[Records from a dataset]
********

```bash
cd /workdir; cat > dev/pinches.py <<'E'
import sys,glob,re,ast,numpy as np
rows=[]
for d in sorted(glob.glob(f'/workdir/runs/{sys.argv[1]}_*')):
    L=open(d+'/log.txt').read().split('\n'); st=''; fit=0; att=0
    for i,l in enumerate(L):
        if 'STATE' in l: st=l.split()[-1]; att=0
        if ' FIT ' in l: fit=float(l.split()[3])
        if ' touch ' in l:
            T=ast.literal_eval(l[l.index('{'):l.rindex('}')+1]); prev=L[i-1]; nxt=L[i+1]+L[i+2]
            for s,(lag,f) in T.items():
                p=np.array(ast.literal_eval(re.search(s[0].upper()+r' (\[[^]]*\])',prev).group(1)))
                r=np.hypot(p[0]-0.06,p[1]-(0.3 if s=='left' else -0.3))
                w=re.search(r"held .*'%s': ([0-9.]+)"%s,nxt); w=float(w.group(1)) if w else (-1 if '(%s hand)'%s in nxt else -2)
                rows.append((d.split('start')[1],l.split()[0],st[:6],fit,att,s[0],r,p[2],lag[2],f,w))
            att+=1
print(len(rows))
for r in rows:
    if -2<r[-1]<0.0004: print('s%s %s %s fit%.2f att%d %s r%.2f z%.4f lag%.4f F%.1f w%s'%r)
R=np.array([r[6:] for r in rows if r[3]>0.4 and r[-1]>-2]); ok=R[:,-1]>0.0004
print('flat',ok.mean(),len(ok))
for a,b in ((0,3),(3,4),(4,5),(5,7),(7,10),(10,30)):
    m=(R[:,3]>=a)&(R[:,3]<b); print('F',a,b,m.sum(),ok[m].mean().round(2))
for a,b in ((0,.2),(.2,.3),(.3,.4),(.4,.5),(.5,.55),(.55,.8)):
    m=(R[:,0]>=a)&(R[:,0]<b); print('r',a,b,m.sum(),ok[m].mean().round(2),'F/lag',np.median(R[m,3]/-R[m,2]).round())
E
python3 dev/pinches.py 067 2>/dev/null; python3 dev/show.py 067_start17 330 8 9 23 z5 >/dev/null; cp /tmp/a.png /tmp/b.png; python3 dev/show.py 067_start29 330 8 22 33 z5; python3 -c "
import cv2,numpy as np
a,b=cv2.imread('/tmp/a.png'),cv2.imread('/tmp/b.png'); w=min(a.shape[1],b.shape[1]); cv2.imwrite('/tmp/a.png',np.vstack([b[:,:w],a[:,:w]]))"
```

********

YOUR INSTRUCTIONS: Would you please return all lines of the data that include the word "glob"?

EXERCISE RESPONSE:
import sys,glob,re,ast,numpy as np
for d in sorted(glob.glob(f'/workdir/runs/{sys.argv[1]}_*')):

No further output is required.